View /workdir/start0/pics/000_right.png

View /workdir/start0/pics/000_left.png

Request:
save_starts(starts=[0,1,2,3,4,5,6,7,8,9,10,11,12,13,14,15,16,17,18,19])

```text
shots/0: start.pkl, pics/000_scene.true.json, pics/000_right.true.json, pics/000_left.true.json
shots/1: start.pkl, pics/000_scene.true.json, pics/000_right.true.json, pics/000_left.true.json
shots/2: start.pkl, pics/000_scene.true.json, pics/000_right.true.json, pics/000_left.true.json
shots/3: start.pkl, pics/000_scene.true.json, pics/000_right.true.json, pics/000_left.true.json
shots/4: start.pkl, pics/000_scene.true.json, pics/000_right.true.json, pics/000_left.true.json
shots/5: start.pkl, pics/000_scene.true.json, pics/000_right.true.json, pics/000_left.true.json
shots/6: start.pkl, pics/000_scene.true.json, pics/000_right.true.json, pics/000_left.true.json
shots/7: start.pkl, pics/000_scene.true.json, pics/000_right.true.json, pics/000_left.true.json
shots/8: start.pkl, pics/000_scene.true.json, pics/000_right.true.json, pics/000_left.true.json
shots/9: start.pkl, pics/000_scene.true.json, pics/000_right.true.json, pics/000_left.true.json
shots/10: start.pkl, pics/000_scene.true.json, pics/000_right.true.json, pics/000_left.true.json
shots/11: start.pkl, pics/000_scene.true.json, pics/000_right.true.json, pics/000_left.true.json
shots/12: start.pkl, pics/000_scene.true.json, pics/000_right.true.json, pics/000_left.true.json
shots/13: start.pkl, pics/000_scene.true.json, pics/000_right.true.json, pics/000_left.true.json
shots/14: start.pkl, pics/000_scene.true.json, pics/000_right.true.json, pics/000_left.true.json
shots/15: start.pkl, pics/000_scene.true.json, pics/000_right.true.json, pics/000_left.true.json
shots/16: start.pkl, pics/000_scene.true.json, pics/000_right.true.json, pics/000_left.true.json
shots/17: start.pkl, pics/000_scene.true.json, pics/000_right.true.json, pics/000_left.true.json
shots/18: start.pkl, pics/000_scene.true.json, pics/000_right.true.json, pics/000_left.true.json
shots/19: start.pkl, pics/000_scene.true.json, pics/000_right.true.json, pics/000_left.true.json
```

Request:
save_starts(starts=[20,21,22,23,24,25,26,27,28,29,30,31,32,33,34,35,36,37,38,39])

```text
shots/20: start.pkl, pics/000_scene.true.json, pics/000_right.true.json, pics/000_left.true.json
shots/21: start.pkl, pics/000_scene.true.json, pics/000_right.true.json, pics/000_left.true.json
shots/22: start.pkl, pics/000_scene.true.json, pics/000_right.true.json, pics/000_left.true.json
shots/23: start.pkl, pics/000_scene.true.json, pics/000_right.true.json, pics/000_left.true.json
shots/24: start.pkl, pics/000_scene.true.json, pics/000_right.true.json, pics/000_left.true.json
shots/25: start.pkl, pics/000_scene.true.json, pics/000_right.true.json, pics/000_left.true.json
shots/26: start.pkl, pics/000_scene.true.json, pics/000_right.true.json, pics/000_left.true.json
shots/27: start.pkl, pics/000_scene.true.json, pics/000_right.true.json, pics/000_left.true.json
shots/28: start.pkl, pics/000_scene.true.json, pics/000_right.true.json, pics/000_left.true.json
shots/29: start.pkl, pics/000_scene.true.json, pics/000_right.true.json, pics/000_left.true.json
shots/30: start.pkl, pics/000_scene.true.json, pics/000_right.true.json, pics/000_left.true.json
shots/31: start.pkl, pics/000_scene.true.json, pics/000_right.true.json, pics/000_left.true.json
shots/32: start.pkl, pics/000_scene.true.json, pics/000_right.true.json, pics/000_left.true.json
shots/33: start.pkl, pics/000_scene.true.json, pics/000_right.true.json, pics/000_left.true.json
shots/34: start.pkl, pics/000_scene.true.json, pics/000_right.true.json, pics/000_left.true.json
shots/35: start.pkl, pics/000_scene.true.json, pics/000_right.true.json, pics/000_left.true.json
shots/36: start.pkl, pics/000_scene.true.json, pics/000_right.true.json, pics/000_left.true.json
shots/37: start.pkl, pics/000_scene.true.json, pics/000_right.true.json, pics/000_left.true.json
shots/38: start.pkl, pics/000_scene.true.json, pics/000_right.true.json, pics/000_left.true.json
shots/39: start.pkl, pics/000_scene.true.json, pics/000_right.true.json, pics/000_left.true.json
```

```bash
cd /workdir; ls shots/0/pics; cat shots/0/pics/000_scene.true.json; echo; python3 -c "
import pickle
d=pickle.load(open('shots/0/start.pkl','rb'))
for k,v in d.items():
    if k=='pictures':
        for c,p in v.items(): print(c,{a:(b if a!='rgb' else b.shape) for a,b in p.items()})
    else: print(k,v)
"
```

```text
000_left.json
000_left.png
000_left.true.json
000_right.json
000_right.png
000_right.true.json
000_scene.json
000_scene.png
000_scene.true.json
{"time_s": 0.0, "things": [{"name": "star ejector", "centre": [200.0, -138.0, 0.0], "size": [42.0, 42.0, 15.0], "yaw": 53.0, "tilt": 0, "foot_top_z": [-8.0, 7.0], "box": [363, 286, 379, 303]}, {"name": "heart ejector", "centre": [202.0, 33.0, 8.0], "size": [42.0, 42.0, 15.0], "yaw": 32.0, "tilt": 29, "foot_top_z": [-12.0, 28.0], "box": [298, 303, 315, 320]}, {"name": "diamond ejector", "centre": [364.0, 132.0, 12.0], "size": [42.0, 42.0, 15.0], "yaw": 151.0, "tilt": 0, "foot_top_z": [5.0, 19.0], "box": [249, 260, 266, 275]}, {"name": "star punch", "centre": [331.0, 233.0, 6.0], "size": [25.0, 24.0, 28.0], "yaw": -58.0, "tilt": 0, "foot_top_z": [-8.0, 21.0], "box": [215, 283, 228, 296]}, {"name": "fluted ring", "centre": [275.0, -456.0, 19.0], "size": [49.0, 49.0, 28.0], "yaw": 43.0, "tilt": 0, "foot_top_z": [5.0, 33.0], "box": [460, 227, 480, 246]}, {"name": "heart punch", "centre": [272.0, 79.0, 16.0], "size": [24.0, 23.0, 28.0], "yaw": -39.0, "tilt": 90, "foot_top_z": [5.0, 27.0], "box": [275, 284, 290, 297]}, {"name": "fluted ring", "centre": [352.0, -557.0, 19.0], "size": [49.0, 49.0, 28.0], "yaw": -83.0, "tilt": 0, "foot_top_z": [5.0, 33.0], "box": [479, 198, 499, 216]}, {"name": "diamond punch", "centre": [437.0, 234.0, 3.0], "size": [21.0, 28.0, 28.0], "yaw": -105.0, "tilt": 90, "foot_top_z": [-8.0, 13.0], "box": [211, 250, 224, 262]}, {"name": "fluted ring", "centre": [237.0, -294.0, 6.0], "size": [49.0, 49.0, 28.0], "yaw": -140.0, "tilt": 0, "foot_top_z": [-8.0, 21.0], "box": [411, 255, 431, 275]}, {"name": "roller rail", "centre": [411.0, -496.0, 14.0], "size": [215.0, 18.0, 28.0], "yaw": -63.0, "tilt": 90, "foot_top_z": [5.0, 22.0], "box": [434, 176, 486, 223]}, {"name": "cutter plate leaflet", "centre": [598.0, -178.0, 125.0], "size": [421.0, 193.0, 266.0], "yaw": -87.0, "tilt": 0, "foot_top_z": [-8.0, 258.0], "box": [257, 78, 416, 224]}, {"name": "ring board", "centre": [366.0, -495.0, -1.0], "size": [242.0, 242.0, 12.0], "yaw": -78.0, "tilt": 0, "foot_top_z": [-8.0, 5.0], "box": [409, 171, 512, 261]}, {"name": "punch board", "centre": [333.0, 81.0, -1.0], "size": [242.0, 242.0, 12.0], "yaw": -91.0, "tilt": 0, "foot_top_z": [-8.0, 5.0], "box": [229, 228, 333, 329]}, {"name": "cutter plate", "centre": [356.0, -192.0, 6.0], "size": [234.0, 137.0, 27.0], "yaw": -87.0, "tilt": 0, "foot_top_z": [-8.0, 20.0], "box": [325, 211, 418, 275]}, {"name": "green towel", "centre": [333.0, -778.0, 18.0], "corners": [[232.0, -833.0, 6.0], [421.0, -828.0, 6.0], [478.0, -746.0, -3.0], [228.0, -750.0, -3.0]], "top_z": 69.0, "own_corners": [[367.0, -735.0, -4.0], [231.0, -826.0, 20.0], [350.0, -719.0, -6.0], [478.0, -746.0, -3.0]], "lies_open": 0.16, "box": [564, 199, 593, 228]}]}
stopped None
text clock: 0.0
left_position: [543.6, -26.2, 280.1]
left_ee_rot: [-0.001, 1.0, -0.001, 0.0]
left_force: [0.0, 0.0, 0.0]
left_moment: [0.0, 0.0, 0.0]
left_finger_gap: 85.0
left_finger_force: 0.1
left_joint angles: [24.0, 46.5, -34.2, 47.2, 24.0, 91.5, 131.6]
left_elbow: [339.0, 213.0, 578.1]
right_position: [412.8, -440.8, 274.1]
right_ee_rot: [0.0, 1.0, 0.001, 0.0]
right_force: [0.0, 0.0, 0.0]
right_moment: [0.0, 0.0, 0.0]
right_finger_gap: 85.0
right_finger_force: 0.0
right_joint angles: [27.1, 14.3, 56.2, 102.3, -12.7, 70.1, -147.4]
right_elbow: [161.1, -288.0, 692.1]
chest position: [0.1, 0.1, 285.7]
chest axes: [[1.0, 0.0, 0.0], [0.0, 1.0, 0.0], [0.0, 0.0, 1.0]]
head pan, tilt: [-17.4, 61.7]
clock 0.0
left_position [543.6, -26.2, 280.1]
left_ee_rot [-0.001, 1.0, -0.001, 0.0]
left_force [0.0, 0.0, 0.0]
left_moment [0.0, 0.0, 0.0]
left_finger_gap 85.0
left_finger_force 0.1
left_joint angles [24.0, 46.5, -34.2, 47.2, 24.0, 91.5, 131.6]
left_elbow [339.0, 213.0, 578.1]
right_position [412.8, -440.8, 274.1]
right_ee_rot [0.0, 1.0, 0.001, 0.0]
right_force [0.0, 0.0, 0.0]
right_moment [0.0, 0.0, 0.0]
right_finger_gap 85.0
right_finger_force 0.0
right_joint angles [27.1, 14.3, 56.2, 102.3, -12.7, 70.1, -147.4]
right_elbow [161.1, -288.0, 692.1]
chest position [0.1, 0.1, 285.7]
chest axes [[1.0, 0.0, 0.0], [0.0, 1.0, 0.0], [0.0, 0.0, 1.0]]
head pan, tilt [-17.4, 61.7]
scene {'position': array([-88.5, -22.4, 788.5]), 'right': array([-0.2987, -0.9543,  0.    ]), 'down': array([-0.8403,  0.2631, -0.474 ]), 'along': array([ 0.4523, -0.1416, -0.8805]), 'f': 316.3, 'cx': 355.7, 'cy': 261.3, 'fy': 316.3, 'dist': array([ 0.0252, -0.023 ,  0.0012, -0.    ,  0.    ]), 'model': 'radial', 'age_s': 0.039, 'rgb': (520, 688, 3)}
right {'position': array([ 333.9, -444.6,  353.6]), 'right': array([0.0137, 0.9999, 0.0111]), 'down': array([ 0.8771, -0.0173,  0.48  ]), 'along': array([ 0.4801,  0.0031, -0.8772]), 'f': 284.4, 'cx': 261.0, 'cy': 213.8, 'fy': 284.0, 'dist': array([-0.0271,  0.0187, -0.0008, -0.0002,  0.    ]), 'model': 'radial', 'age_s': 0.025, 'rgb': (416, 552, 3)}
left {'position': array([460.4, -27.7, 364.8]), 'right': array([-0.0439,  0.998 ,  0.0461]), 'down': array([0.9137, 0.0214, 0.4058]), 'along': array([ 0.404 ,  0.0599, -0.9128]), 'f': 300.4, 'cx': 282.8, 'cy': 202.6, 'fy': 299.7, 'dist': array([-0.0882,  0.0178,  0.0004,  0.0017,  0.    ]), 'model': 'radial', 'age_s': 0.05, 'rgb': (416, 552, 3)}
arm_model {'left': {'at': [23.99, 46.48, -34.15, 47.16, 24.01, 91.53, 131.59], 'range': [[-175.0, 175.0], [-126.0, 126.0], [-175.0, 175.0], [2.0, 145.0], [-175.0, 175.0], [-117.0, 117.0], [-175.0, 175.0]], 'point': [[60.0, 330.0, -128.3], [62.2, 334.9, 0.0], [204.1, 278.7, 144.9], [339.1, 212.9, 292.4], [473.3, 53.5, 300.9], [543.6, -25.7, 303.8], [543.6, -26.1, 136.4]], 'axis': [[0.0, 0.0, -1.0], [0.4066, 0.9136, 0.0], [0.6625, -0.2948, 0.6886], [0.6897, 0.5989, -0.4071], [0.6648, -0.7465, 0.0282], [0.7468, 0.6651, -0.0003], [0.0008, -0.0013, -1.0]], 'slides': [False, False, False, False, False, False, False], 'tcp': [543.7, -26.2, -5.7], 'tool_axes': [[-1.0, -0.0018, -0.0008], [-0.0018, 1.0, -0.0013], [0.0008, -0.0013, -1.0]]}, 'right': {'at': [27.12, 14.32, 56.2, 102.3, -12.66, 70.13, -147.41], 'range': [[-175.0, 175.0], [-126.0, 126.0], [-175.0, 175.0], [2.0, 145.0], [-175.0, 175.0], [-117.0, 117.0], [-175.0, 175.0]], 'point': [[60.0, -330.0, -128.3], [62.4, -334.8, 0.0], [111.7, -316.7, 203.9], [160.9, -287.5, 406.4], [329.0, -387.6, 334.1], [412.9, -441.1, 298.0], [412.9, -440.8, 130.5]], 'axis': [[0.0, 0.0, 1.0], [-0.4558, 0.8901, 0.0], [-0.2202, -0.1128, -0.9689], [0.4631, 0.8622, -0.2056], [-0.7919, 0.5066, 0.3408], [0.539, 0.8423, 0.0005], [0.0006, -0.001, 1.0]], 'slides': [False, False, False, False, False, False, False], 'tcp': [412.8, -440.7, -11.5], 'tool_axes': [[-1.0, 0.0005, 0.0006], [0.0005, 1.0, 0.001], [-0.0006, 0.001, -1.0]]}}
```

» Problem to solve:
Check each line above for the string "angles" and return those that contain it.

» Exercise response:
left_joint angles: [24.0, 46.5, -34.2, 47.2, 24.0, 91.5, 131.6]
right_joint angles: [27.1, 14.3, 56.2, 102.3, -12.7, 70.1, -147.4]
left_joint angles [24.0, 46.5, -34.2, 47.2, 24.0, 91.5, 131.6]
right_joint angles [27.1, 14.3, 56.2, 102.3, -12.7, 70.1, -147.4]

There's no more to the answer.